Alejandro Jodorowsky And The Art Of Transformation
Born on this day in 1929 in Tocopilla, Chile, Alejandro Jodorowsky has left his mark on this world as a filmmaker, mime, poet, writer, artist, and mystic. Best known in the comics world as the writer of the "Jodoverse," which includes The Metabarons, The Incal, and The Technopriests, Jodorowsky has dedicated his life to artistic expression in a variety of media. But no matter what form his ideas appear in, you can usually tell that they come from Jodorowsky.
When you discuss the comics of Alejandro Jodorowsky, you're really only looking at one relatively small part of his output. He's much more widely known as a filmmaker, having made some of the most bizarre, surreal, and controversial films of all time. His first feature-length film, Fando y Lis, caused a riot at its premiere in Mexico, and was subsequently banned from the country. The Western alchemical masterpiece El Topo earned him the title of "father of the Midnight Movie," and that movie and his follow-up, The Holy Mountain, achieved more than a cult status. Their unavailability for thirty years allowed the strange and confrontational films to transcend into legend.
But we're here to talk about comics, and "Jodo" made his first foray into the art form in Mexico, with his output designed to espouse the ethos of the "Panic Movement" he helped found. He wrote the subversive Anibal 5 for artist Manuel Moro, and illustrated a surrealistic weekly newspaper strip called Fabulas Panics ("Panic Fables") that could genuinely be described as decades ahead of its time. With simple figures, looping narratives, and psychedelic designs, it seems more like a strip that would come out of the 1980s art comic boom than 1960s Mexico. (A large collection of strips is available at fabulaspanicas.blogspot, and they're miraculous.)
In the late '70s, he entered the French comics marketplace on his first collaboration with Jean Giraud, Les Yeux du Chat ("The Eyes of the Cat"). His next project with Giraud, aka Moebius, was in Metal Hurlant; "John Difool" laid the foundation for the shared universe in which most of Jodorowsky's stories take place and acted as a sort of blueprint for the types of comics he would become known for.
Published in America as The Incal, the book mixes action, satire, and metaphysics in an exquisite sci-fi package that introduces the themes Jodorowsky would return to throughout his career. With characters based on the major arcana of the Tarot, The Incal explores revolt against religious oppression, the power of the individual and the ethereal in a technocratic society, and the attainment of the essential self.

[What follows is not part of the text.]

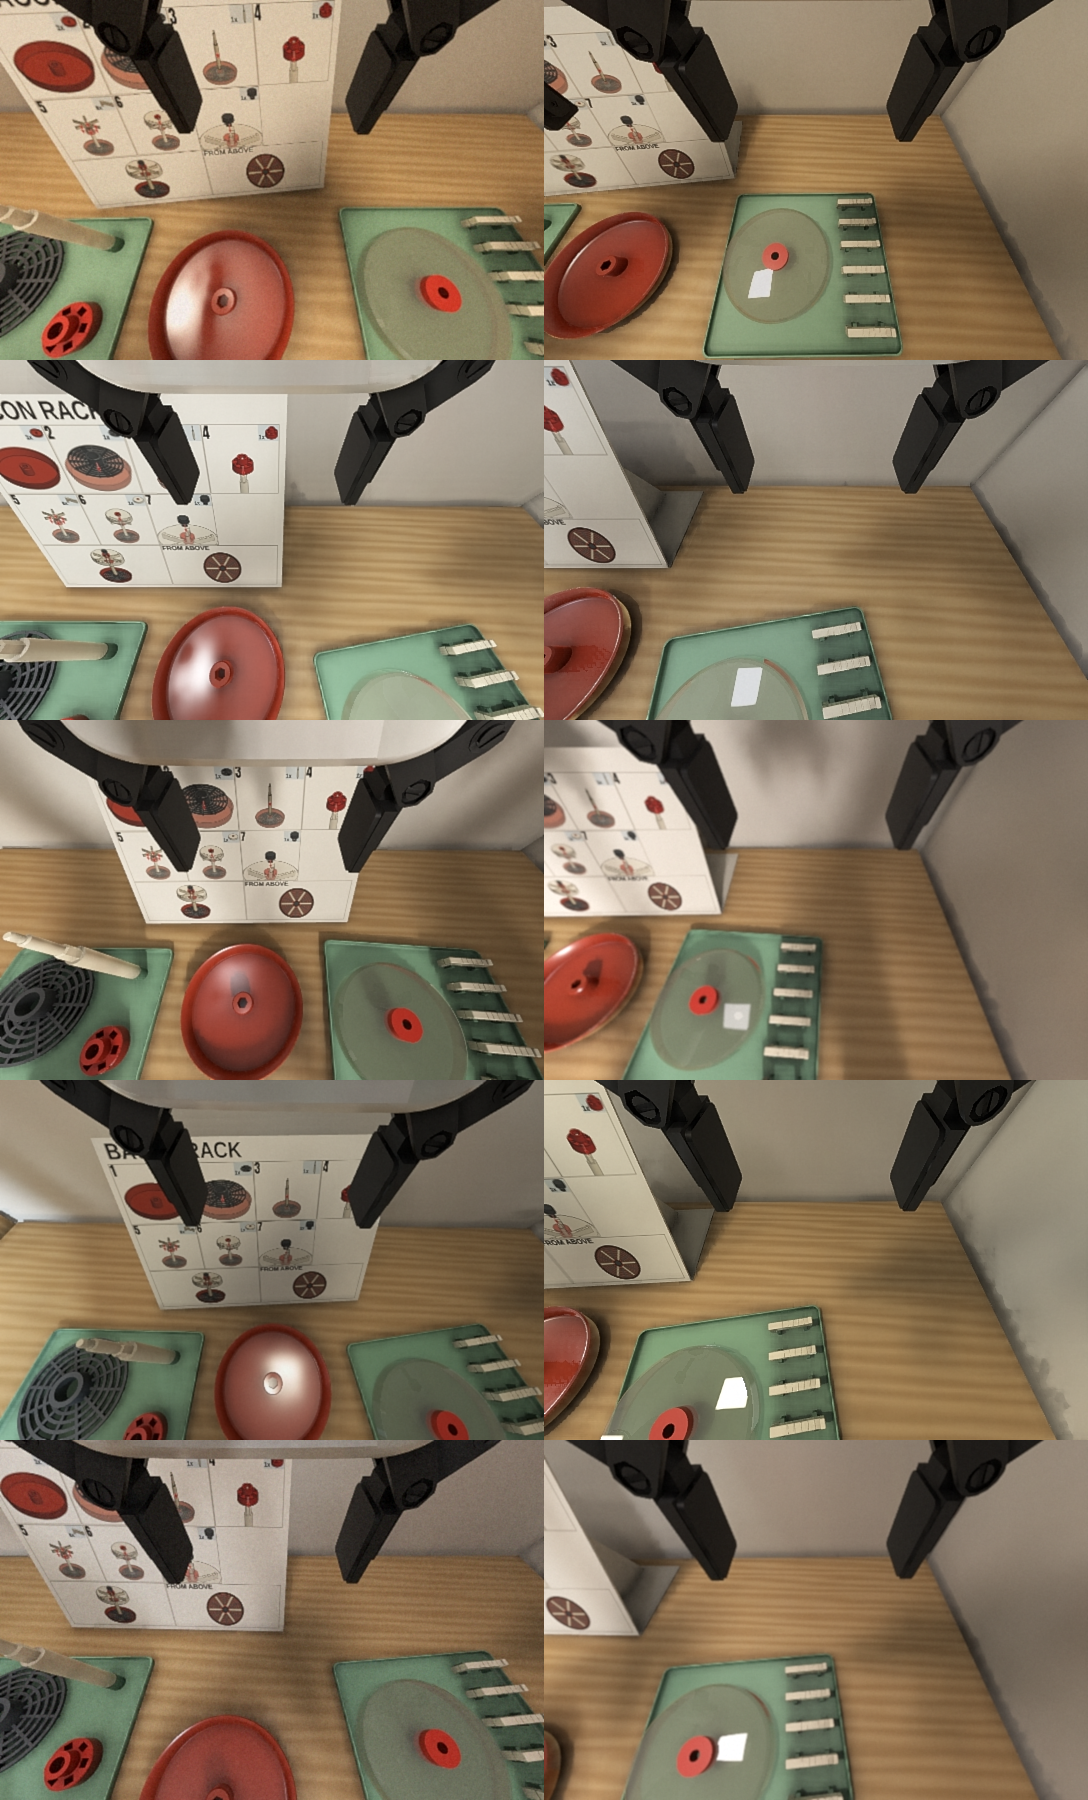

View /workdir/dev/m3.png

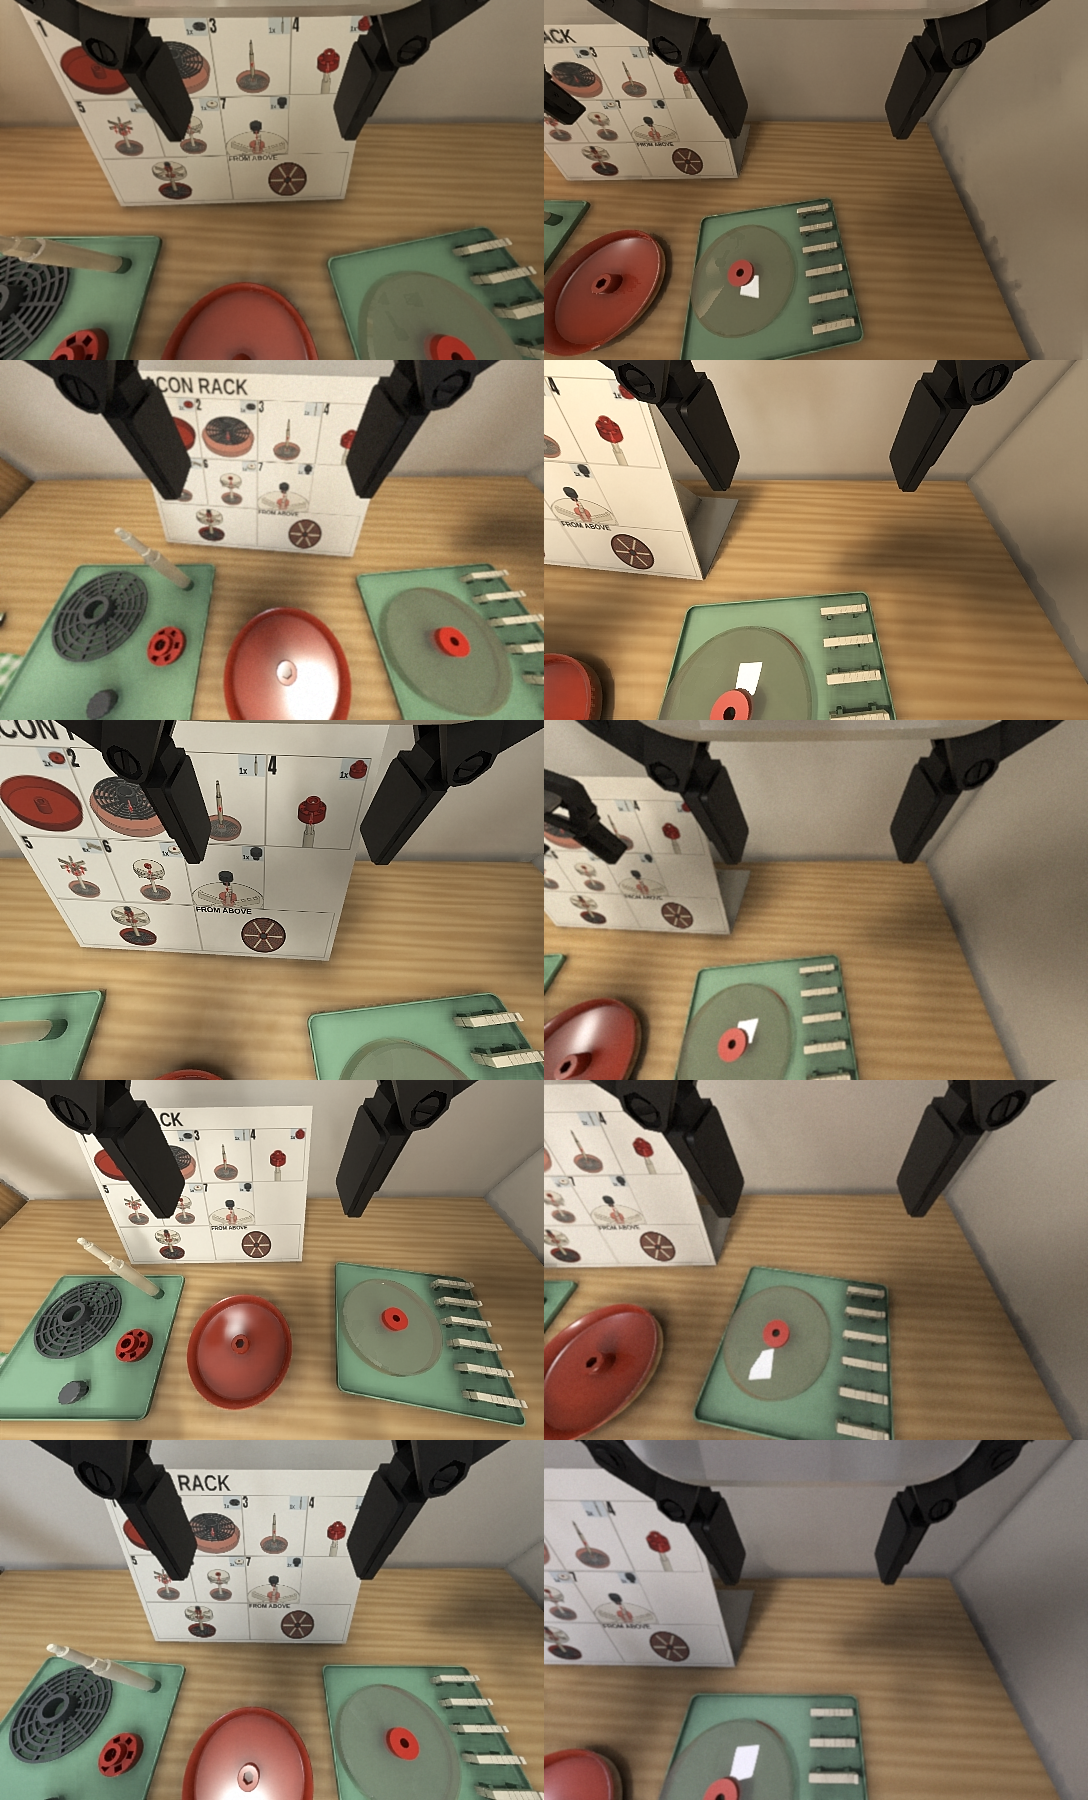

He returned to The Incal on the prequel Before the Incal with artist Zoran Janjetov, and what was intended to be the conclusion of the series, After the Incal with Moebius. When Moebius was unable/unwilling to complete that story --- and passed away not long thereafter --- Jodrowsky rewrote it as Final Incal for the artist Jose Ladronn. Taken altogether, The Incal cycle is like a recursive loop that repeats, refutes, and repeats again John Difool's unlikely and unwanted journey toward an enlightenment that is at once spiritual, practical, sexual, and comical.
In The Metabarons, Jodorowsky views some of the same themes in The Incal through a dark mirror. Illustrated by Juan Gimenez, The Metabarons is a monumental science fiction fable that details the family dynasty of The Metabaron, the bounty hunter introduced in The Incal. Utilizing many ideas from an aborted Dune film adaptation (documented in the excellent documentary Jodorowsky's Dune), the space opera/epic generational drama explores a line of warriors chasing individualism and self-perfection through savagery and tribalism.
In the tradition of the Castakas, each father initiates his son into the warrior caste with an act of ritual mutilation. In order for each son to assume his rightful role as leader of the tribe, he must kill his own father in single combat. Like a dark fairy tale, The Metabarons is a brutally violent and bizarre saga about healing, men's acceptance of their female side (articulated through androgynous themes that increase throughout the story), and yes, even love.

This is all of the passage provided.